De la realidad de la España rural en general —no solo la vaciada— y de los retos y desafíos que plantea para la evangelización, se habló a fondo recientemente en un seminario. Es el que organizaron el pasado mes de septiembre el Departamento de Ecología Integral de la Comisión Episcopal para la Pastoral Social y Promoción Humana de la CEE y la Fundación Pablo VI. El evento congregó de manera telemática a 140 personas y se desarrolló en tres sesiones: una, el día 13, dedicada a presentar los desafíos económicos, sociales y culturales del mundo rural; otra, el día 20, centrada en el rescate de los «valores éticos» de esta España desde la perspectiva de una ecología integral; y la última, el 27, que puso el foco en la evangelización en las comunidades rurales.

«Esta es una temática bastante compleja si se analizan los problemas que suscita el mundo rural desde todos los ámbitos: social, económico, pastoral… En el seminario hemos puesto sobre la mesa una radiografía de los principales problemas, y hemos hablado de la necesidad de ampliar el foco de nuestra mirada al mundo rural», nos dice Fernando Fuentes, responsable del Departamento de Ecología Integral y director del Secretariado de la Comisión Episcopal para la Pastoral Social y Promoción Humana. «Hay que atender el mundo rural, pero no desde la frustración, sino desde la esperanza; y ver cómo podemos abrir caminos de trabajo», añade.

Nazaret también era un pueblo pequeño

El desafío que para la evangelización plantea el mundo rural fue abordado en 2019 en una carta pastoral conjunta de los obispos aragoneses. «Nazaret también era un pueblo pequeño» es su título. Se trata de un documento pionero cuyo encabezamiento quiere recordar que Jesús también nació y vivió entre las gentes sencillas del mundo rural, a las que transmitió la Buena Noticia del Reino de Dios con un lenguaje propio del mundo rural.

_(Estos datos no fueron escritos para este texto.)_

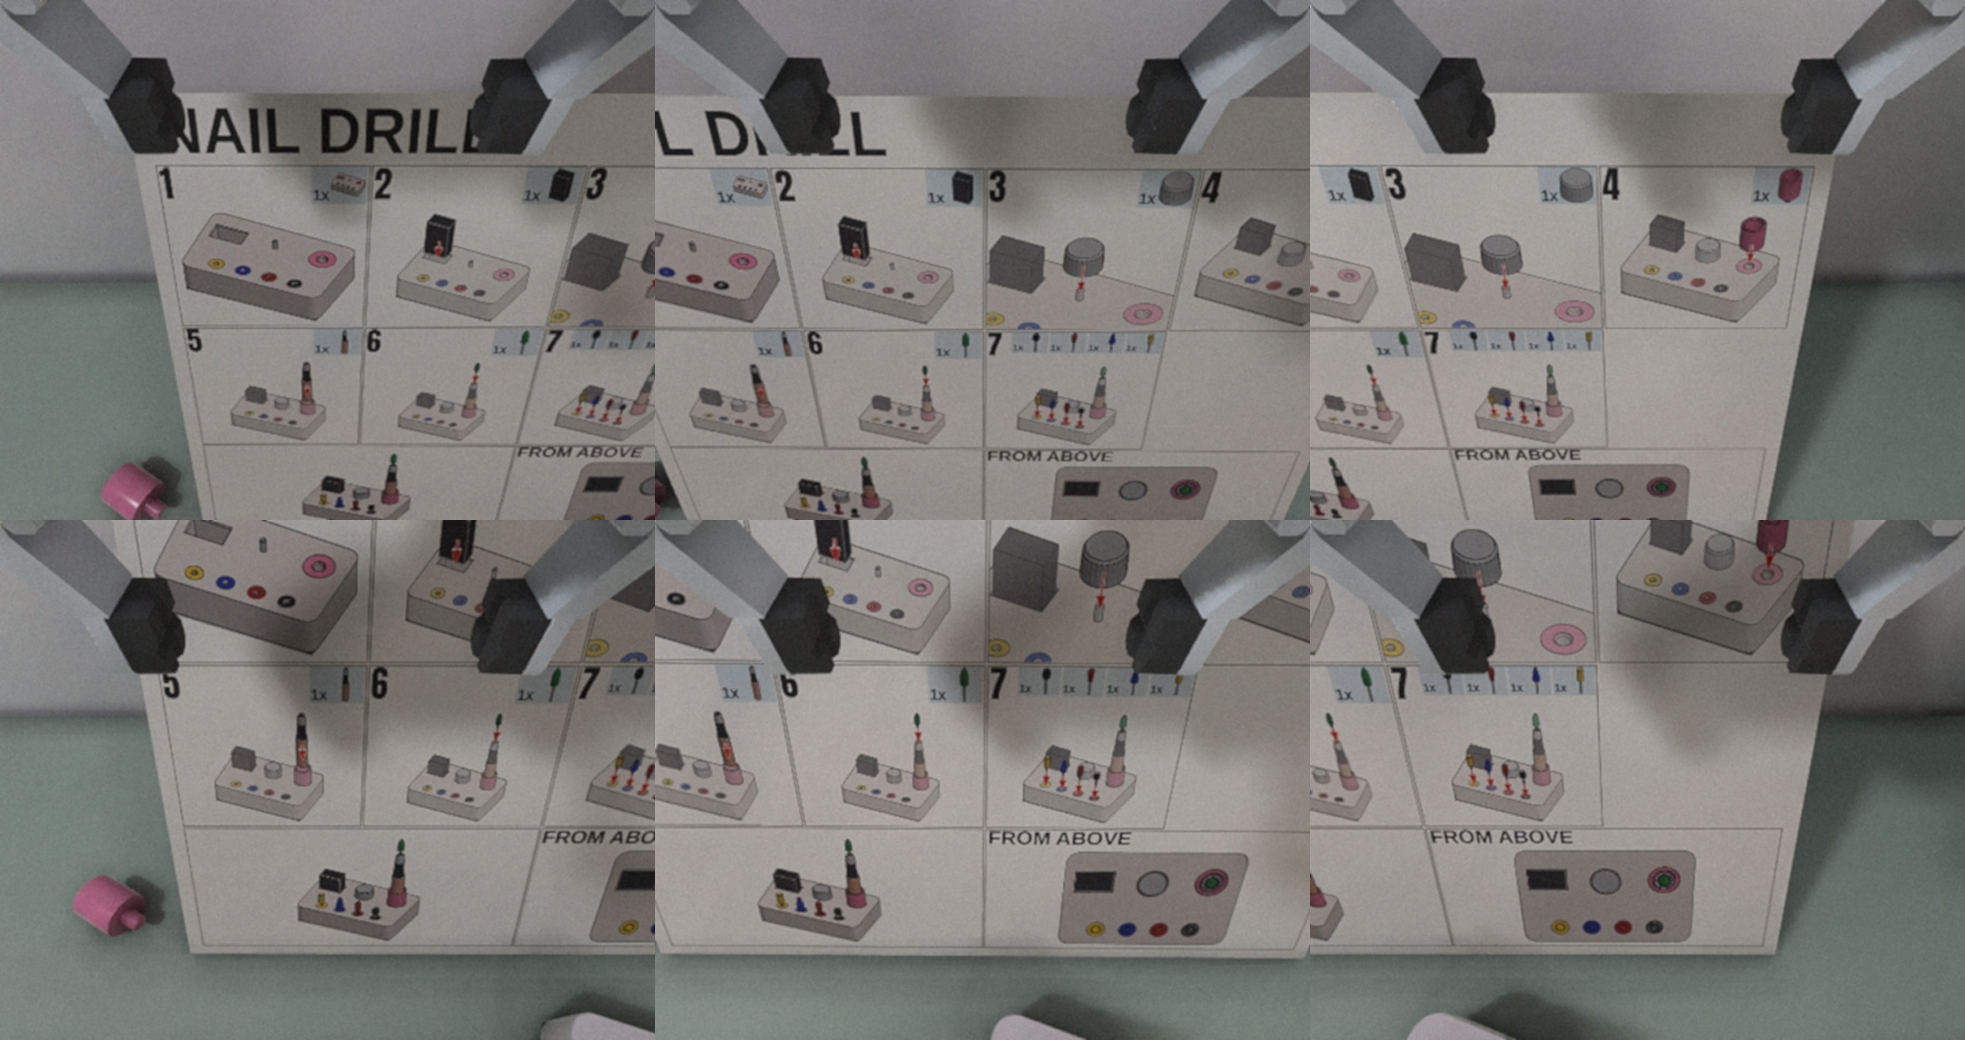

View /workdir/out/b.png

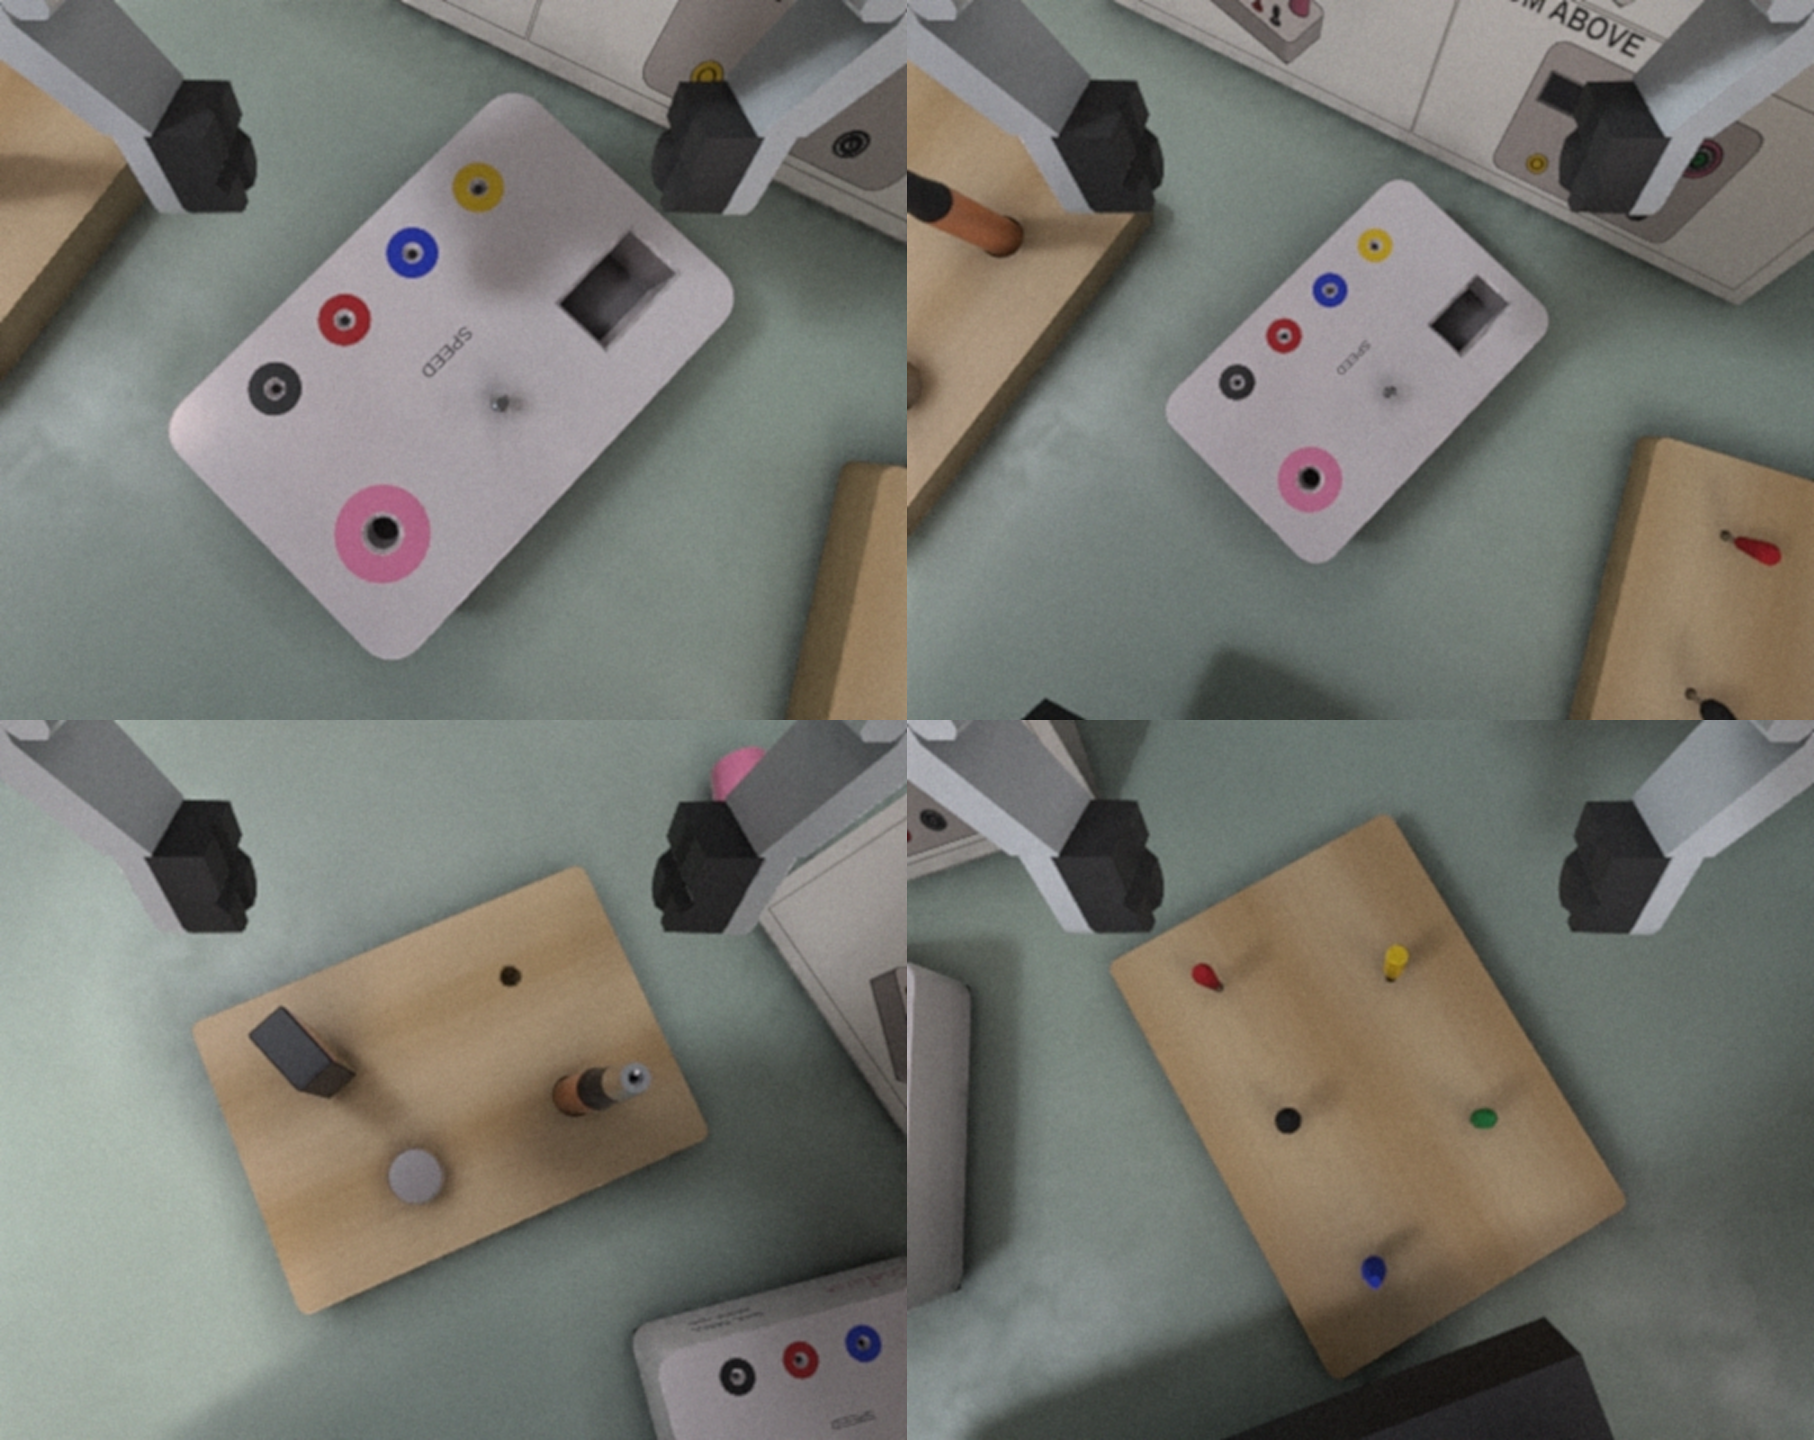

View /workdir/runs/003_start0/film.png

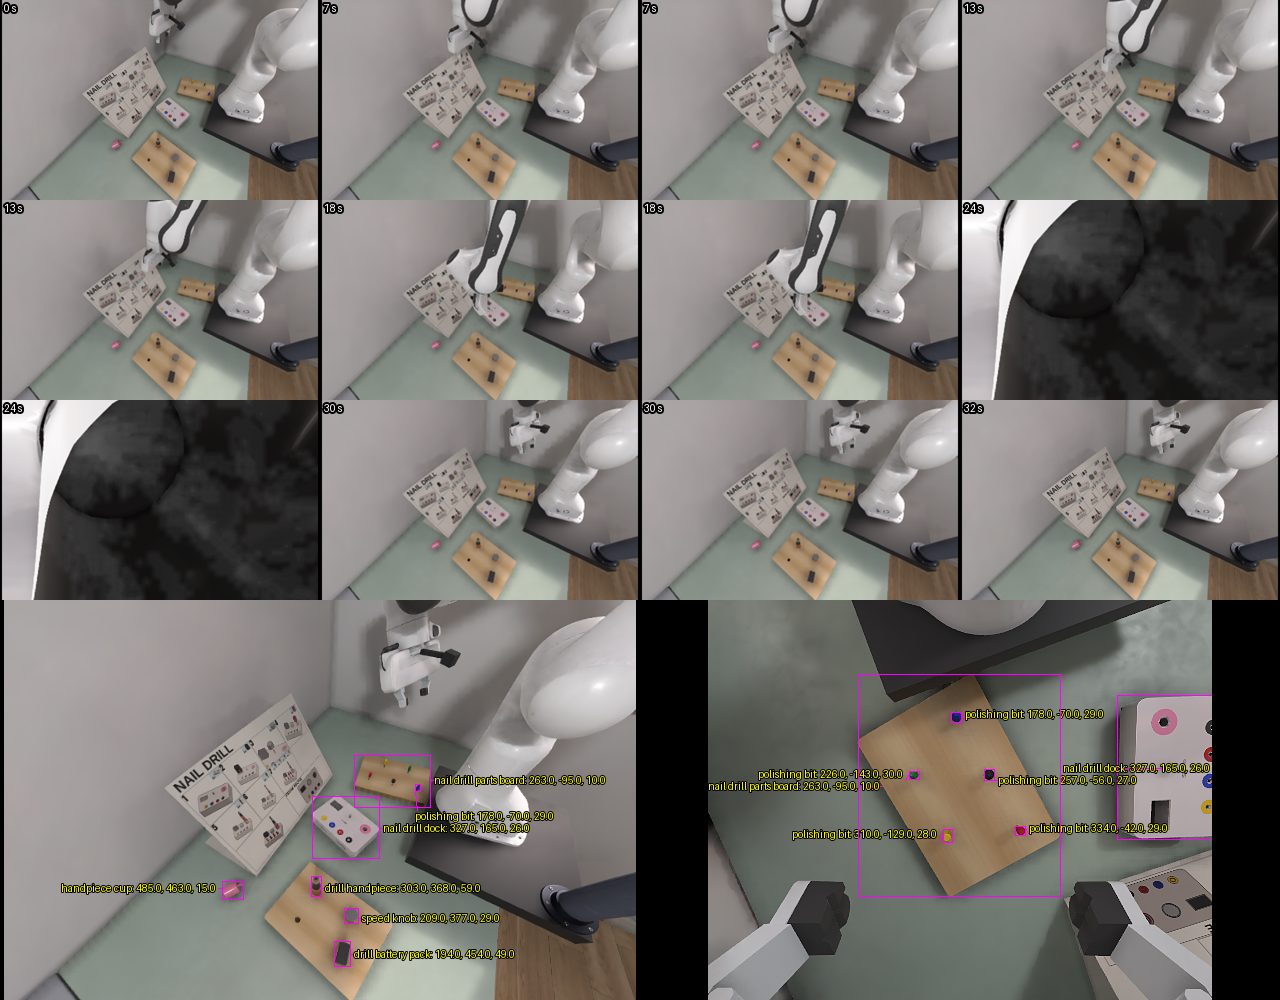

Este texto colectivo para orientar la evangelización y la acción pastoral en los pueblos aragoneses invita a reinventarse y a dinamizar las comunidades cristianas para que estas sean «vivas y creativas». En él se dice que al mundo rural no se lo debe considerar perdido para la evangelización por estar poco poblado, y se pide que el protagonismo en la transmisión de la fe recaiga «cada vez con mayor intensidad» en el laicado comprometido, alentado y guiado espiritualmente por los pastores.

El documento de las seis diócesis aragonesas (Jaca, Huesca, Barbastro-Monzón, Tarazona, Zaragoza y Teruel y Albarracín) hace una completa radiografía del marco de actuación. Y lo hace en un territorio con graves problemas de despoblación. Porque si en España hay 93 habitantes por kilómetro cuadrado, en Aragón esa cifra desciende a 27, con un pobre 14 en Huesca y un paupérrimo 9 en Teruel.